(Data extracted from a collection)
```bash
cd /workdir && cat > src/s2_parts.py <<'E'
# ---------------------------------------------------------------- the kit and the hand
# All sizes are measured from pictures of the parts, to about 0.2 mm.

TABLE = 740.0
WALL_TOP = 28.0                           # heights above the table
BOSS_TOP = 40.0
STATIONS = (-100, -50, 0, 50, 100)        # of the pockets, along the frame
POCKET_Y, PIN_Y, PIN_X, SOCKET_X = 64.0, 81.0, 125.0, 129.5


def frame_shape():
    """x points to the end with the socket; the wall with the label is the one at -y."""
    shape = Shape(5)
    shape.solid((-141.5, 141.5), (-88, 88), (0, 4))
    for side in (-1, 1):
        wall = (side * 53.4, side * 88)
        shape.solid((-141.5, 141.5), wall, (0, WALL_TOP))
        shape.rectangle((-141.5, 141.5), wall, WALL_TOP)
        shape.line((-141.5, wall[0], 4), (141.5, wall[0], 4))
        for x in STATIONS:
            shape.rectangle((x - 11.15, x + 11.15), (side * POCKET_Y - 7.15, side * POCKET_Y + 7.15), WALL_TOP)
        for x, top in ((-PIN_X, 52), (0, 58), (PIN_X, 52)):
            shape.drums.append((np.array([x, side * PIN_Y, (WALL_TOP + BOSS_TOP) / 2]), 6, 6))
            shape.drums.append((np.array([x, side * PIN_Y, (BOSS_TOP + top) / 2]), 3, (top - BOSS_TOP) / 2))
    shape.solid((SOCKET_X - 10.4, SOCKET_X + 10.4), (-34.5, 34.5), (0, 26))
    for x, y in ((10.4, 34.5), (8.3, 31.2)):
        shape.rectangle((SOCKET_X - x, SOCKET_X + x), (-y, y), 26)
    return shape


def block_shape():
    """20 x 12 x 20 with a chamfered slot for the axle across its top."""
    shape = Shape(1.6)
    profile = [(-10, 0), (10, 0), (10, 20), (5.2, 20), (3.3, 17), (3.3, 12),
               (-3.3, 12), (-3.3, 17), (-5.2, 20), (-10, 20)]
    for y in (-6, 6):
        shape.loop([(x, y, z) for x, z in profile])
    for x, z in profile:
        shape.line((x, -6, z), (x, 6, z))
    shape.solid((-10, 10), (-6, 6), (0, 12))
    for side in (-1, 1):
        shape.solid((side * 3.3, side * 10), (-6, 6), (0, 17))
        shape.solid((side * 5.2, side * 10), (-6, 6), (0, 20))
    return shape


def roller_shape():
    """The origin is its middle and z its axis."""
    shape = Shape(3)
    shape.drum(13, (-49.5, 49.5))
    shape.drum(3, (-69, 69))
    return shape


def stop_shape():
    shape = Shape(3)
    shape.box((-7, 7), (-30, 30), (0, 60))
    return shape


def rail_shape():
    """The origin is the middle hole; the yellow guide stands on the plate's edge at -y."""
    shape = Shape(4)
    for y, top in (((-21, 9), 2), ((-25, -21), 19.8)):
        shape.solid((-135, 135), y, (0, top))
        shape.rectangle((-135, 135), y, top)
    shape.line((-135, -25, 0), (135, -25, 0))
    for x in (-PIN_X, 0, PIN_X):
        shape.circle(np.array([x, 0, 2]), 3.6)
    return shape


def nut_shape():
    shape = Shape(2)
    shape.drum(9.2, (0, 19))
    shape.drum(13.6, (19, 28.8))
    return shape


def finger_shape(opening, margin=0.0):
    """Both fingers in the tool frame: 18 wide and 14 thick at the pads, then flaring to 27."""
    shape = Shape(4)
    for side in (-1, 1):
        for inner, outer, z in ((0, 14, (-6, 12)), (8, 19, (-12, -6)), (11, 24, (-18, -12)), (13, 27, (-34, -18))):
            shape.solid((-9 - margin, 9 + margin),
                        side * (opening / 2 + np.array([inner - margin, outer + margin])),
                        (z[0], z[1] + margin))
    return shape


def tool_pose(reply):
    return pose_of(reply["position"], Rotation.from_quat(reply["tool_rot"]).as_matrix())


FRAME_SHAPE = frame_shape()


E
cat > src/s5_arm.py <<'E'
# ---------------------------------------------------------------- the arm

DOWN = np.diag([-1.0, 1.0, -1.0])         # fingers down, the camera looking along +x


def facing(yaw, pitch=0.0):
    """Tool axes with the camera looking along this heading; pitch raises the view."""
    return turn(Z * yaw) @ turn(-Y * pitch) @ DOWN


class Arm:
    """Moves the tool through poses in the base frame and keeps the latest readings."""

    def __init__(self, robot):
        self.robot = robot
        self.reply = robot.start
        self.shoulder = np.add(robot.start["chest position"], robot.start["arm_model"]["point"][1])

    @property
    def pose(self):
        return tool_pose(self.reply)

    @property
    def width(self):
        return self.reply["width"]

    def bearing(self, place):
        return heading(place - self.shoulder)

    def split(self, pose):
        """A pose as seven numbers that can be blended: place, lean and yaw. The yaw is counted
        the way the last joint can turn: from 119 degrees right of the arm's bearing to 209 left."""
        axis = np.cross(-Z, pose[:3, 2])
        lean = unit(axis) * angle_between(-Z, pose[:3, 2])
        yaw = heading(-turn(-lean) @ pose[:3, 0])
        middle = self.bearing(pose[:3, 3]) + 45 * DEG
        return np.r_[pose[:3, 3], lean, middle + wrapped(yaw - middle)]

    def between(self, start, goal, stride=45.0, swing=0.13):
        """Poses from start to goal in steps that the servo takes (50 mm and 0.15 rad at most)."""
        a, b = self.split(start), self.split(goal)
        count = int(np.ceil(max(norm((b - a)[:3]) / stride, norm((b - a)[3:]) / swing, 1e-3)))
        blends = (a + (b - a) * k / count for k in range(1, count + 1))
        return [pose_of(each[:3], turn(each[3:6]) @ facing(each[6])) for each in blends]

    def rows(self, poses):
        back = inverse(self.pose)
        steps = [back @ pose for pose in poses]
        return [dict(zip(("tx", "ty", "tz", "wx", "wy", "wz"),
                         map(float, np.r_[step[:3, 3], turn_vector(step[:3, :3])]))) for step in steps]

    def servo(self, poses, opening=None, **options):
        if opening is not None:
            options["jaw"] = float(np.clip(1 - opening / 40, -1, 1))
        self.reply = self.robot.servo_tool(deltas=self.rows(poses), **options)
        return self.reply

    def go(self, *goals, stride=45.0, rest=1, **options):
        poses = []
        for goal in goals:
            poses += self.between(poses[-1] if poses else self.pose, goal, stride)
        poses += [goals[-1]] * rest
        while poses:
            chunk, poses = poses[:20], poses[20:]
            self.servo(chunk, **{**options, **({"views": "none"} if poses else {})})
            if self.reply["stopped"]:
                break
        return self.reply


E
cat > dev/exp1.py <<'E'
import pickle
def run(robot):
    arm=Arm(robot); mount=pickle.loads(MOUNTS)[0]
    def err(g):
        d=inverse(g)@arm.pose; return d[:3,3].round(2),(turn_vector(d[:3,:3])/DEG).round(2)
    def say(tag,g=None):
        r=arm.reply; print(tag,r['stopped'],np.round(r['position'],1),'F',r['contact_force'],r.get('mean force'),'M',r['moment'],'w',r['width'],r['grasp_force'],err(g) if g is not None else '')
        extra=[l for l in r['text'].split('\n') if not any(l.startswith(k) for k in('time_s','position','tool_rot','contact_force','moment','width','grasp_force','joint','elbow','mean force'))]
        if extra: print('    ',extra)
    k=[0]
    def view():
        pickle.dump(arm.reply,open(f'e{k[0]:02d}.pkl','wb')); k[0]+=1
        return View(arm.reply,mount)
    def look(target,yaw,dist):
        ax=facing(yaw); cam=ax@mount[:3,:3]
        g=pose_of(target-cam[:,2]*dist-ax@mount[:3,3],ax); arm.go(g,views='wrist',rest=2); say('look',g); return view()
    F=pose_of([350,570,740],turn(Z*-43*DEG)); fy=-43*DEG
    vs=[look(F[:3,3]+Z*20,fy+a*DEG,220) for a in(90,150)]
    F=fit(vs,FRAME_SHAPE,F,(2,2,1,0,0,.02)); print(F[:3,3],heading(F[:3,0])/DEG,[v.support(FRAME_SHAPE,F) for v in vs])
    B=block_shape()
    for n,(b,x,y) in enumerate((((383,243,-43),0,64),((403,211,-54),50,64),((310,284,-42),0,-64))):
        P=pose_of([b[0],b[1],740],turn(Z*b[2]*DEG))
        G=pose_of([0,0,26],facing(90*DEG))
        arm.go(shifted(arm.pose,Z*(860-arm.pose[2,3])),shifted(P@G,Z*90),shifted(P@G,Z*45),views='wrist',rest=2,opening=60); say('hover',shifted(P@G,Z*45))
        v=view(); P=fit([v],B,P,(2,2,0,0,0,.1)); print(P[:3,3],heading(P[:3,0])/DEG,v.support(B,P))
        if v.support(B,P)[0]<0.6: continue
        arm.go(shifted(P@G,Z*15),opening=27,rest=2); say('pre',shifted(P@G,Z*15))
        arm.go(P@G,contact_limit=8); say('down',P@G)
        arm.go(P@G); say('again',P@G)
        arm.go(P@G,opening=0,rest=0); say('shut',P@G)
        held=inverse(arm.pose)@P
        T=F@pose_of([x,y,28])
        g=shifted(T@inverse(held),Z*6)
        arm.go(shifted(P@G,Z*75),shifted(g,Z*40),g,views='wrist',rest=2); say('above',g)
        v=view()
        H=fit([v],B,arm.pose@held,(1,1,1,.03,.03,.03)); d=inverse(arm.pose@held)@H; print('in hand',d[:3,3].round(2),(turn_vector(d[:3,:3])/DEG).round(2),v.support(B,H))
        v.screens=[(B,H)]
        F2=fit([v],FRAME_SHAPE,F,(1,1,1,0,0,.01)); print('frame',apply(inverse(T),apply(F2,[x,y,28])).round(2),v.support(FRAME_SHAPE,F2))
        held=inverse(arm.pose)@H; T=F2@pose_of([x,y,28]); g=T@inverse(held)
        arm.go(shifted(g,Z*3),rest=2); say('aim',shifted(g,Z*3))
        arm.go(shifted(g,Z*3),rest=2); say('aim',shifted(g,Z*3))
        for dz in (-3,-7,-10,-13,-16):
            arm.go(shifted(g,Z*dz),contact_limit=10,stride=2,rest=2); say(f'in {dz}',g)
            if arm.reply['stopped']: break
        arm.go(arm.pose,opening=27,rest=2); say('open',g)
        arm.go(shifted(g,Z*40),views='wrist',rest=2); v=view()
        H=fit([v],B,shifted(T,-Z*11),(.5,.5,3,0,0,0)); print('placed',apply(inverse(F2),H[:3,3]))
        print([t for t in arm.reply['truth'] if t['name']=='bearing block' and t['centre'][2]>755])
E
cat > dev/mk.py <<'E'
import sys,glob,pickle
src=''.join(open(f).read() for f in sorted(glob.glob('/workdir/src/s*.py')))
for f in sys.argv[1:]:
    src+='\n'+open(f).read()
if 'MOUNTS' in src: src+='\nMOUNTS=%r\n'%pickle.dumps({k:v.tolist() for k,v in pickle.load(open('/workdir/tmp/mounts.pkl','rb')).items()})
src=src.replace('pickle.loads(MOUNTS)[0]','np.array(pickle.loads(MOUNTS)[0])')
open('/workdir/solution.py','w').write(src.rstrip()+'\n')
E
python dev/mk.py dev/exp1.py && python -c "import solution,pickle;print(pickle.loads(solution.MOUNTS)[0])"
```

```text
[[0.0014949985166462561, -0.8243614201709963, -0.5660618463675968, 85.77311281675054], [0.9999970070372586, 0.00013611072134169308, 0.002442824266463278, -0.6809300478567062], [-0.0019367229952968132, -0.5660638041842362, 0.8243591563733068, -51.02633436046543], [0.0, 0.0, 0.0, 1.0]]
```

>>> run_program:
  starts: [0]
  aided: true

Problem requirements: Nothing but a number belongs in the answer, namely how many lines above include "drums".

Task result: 2